Dr. Al-Homsi has already led a major research breakthrough in transplant treatment that benefited Sebastian: a new approach to fending off graft-versus-host disease, or GvHD, a medical complication in which the grafted blood and marrow cells view the recipient’s body as foreign and begin to attack it. The syndrome, which affects up to 60 percent of allogeneic transplant patients, can in its acute form cause skin rashes, liver damage, and inflammation of the intestinal tract. To prevent or at least mitigate this potentially life-threatening complication, doctors typically administer a six-month course of powerful immunosuppressants that can cause side effects, including kidney damage.
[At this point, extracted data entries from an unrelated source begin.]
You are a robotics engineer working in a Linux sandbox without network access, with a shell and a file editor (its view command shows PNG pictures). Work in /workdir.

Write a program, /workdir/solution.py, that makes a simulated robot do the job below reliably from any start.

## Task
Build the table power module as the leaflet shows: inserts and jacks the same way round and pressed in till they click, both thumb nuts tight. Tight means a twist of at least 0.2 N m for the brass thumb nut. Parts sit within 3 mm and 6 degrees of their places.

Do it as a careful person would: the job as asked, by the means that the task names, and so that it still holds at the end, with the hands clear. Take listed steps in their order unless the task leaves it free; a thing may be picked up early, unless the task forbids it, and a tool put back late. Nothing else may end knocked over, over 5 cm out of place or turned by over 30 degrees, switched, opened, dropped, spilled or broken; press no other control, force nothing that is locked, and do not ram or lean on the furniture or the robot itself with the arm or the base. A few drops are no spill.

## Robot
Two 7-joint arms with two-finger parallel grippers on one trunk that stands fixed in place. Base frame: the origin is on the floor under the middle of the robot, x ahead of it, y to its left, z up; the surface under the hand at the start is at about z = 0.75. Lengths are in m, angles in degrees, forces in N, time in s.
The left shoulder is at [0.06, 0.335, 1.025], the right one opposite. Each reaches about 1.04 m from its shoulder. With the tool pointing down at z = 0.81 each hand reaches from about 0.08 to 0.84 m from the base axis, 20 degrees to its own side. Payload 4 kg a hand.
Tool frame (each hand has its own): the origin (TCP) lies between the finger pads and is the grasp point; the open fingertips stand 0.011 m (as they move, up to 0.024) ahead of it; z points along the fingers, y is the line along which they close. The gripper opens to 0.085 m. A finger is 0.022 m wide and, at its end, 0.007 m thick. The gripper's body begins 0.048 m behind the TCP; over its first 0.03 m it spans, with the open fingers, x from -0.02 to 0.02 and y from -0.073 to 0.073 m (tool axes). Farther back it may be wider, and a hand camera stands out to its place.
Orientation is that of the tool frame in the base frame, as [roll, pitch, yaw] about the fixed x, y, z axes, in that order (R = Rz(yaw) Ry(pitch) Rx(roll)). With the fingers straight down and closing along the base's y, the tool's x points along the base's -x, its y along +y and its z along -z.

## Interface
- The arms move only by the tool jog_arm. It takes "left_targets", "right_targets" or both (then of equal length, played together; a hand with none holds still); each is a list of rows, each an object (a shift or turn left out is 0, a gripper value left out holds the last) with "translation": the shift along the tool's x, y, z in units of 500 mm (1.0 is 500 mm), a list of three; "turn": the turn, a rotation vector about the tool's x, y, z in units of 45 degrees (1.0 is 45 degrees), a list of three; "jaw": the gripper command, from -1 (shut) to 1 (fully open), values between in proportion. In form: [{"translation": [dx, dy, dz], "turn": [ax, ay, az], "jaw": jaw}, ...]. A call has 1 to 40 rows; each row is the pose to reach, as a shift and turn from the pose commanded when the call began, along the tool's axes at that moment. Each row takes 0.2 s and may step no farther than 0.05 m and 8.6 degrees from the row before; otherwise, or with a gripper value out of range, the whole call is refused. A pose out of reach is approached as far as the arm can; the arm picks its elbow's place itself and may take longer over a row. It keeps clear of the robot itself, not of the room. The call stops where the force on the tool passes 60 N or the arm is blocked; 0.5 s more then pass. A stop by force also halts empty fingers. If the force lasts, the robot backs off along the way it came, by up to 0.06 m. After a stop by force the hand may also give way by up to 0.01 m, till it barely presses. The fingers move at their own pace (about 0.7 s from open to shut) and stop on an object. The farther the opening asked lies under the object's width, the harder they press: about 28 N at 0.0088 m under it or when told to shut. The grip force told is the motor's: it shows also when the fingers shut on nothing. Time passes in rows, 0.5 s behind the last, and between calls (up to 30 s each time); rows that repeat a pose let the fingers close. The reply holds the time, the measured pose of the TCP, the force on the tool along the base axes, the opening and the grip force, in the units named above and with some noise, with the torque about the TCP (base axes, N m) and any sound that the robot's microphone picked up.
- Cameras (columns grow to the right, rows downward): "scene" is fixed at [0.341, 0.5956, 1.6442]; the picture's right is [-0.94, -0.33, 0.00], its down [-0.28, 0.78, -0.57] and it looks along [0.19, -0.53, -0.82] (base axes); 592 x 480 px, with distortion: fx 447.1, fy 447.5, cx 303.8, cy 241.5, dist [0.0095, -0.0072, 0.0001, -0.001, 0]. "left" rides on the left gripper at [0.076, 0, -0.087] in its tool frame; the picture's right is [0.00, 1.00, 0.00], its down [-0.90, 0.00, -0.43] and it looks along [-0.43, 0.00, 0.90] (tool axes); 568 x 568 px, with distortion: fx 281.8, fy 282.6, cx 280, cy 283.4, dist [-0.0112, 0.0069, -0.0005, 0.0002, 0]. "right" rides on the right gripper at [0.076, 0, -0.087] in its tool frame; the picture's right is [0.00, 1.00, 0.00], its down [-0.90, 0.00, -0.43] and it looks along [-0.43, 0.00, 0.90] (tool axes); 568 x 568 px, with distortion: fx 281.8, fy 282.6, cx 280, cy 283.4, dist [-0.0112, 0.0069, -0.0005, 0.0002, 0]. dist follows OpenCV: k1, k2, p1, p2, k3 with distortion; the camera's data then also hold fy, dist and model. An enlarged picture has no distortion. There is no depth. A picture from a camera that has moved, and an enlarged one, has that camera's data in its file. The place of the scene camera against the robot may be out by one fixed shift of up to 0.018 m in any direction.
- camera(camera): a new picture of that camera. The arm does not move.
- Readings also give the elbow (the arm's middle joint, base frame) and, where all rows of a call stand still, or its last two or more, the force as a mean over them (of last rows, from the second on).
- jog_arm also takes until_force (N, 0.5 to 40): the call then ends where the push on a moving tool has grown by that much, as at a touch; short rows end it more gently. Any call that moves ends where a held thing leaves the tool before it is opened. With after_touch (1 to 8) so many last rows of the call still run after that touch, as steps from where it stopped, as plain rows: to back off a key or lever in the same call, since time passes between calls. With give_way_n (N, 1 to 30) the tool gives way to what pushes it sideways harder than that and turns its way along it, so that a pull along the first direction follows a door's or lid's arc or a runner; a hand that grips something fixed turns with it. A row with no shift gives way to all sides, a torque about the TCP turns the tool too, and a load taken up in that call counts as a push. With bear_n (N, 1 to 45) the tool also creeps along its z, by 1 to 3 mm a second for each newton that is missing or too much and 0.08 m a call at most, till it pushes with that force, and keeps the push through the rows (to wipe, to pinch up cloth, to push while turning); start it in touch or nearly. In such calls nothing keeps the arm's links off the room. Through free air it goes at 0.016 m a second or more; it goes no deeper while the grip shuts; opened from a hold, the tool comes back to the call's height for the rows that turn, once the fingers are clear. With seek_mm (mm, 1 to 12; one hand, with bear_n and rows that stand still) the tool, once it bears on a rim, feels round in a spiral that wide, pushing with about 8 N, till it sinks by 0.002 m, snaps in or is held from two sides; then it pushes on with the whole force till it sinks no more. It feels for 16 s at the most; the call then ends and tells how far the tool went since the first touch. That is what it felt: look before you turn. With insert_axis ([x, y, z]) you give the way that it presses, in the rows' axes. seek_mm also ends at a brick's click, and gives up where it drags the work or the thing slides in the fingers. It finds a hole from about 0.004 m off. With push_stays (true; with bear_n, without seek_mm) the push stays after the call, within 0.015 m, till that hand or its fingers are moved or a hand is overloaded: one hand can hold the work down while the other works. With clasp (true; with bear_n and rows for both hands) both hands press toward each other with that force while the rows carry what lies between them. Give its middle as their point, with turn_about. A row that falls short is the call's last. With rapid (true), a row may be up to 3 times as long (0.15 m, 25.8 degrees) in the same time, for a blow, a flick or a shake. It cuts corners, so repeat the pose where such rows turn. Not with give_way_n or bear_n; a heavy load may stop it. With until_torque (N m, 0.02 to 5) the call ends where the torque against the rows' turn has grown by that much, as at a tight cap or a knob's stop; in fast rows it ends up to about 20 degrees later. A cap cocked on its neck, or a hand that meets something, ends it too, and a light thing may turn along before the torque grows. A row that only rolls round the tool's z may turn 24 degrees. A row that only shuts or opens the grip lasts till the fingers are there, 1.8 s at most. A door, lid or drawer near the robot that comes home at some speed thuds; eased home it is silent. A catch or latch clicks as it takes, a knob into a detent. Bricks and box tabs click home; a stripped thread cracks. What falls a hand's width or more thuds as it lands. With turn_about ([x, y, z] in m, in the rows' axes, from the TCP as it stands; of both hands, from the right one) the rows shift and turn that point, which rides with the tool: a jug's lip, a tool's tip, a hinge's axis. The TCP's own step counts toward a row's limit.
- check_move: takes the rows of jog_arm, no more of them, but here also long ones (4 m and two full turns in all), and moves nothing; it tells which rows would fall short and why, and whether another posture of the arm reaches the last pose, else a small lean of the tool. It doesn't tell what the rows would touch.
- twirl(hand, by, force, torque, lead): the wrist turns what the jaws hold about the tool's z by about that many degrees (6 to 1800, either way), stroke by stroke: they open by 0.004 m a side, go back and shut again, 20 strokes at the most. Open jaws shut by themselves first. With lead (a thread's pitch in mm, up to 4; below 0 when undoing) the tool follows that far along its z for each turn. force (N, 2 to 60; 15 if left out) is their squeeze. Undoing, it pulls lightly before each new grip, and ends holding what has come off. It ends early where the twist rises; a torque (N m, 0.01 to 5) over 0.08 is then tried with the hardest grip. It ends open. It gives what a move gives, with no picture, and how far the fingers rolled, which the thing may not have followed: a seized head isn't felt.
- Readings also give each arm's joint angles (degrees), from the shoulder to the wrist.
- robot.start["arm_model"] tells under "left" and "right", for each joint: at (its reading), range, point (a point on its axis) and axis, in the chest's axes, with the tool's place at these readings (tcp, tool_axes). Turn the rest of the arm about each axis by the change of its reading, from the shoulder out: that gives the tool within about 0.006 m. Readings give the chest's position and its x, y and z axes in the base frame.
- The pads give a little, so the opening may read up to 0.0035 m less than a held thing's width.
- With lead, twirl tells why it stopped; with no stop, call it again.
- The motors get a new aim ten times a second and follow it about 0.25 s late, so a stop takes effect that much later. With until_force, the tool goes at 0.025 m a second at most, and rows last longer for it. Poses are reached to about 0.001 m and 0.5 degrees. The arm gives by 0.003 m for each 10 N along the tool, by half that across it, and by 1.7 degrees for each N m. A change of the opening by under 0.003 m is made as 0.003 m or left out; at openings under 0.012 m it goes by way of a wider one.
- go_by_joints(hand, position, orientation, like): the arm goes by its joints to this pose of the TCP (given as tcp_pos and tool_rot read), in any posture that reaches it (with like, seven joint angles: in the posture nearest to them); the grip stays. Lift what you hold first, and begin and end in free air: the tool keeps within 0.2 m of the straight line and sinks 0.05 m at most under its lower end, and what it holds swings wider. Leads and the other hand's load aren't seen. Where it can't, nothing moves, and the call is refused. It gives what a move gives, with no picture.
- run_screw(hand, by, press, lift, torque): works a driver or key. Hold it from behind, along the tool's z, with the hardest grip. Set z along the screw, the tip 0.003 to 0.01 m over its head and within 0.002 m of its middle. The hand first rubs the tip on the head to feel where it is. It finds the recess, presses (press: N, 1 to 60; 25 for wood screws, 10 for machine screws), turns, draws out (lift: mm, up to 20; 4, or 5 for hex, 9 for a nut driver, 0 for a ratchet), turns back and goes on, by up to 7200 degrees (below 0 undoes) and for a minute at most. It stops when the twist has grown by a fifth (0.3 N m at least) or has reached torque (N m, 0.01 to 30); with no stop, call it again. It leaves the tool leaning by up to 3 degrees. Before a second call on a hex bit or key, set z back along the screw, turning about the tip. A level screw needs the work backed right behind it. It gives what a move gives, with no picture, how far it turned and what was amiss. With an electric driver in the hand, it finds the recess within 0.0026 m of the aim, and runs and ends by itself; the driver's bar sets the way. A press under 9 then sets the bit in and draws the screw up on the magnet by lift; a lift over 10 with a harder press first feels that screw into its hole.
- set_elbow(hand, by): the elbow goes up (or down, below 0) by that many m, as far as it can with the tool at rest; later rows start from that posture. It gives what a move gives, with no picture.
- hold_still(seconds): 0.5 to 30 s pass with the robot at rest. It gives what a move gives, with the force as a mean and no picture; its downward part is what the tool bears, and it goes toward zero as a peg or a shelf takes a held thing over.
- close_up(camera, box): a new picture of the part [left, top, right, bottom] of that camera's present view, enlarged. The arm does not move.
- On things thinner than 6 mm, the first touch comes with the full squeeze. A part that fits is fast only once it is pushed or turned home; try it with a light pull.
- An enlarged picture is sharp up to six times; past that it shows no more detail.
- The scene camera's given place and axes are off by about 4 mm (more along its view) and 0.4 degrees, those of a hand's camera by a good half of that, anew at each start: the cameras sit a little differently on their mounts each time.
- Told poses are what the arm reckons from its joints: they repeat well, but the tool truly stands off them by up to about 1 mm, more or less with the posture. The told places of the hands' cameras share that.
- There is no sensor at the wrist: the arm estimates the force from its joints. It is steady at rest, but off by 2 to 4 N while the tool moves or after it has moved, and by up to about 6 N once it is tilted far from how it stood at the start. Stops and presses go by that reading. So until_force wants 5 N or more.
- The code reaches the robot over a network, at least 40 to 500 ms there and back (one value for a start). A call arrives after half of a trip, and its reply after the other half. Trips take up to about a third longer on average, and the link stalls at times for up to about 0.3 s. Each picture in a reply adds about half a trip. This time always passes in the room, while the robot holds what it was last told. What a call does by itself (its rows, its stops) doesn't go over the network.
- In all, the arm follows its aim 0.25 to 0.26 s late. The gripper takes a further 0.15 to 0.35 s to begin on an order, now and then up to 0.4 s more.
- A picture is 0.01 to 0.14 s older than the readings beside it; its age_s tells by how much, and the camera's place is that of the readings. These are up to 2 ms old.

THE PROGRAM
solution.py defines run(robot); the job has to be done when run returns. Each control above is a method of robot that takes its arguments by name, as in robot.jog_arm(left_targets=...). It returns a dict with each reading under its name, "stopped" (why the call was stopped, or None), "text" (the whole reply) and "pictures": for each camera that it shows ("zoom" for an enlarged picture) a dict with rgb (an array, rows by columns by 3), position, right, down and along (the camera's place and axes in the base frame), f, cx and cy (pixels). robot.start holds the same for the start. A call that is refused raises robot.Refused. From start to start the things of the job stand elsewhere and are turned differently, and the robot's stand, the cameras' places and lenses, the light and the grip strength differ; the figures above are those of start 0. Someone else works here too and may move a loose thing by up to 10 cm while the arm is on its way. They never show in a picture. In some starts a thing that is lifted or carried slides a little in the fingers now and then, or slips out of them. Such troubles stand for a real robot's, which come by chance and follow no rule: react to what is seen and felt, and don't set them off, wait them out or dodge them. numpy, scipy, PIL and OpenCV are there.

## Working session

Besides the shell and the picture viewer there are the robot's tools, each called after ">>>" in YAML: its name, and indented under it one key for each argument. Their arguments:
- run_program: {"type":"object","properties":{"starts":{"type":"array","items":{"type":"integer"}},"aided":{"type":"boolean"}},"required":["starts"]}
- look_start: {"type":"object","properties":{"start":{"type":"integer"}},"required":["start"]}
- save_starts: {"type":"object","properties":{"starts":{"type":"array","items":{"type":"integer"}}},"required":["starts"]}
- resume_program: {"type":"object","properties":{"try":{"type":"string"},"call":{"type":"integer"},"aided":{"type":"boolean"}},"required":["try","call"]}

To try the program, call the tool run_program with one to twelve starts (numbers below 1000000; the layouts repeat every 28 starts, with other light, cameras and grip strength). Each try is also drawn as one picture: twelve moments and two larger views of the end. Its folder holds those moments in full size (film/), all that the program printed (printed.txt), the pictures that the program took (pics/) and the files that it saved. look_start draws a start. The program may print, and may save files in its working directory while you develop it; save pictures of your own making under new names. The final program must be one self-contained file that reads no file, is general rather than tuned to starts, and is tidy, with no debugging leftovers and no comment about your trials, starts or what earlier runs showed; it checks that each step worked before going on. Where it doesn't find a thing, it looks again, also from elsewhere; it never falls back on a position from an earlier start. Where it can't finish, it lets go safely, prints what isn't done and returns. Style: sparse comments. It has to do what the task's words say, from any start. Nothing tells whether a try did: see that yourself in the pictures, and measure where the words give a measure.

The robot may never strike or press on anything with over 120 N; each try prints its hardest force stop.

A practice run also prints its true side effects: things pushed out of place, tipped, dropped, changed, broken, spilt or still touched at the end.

By contrast, Dr. Al-Homsi combines cyclophosphamide, an older drug that attacks the donor’s activated T cells, with a newer medication called bortezomib, which targets the dendritic cells. His phase 1 and 2 clinical trials, published in Biology of Blood and Bone Marrow Transplantation, showed promising efficacy in controlling GvHD while sparing patients the burden of traditional immunosuppressants. What’s more, the combination needs to be taken for only four days.
Sebastian completed a second course of chemotherapy, and a compatible donor was identified a month later. He returned to NYU Langone for a four-week inpatient stay. On May 24, 2018, following conditioning therapy to remove any remaining abnormal cells, he received the donor blood and marrow cells, a one-time infusion into his bloodstream that took a mere 30 minutes but effectively changed everything. “Dr. Al-Homsi and the nurses call it your new birthday,” Sebastian says of the transplant. “They gave me such hope and confidence.”
During the next several days, Sebastian felt flu-like symptoms as the new stem cells took root in his bone marrow. However, he experienced no GvHD symptoms and slowly regained strength day by day in the positive-pressure patient room, specially designed to protect people with a compromised immune system from viruses and bacteria.
After leaving the hospital, Sebastian was instructed to wear a mask in public and avoid crowded settings, such as the subway, until his immune system reconstituted. But now, his follow-up biopsies have confirmed that his old blood and bone marrow, and the deadly disease that had taken them over, are gone. “Jack is a model patient who complied with every instruction from day one,” says Dr. Al-Homsi. “He’s past the point when most relapses occur and is in great shape overall.”
Sebastian once again enjoys his summer home, where he kayaks, hikes, and takes in the glorious sunsets from his living room. “I feel like I’ve got my life back,” he says, “and that now I can do all the things I’d hoped to do in retirement.”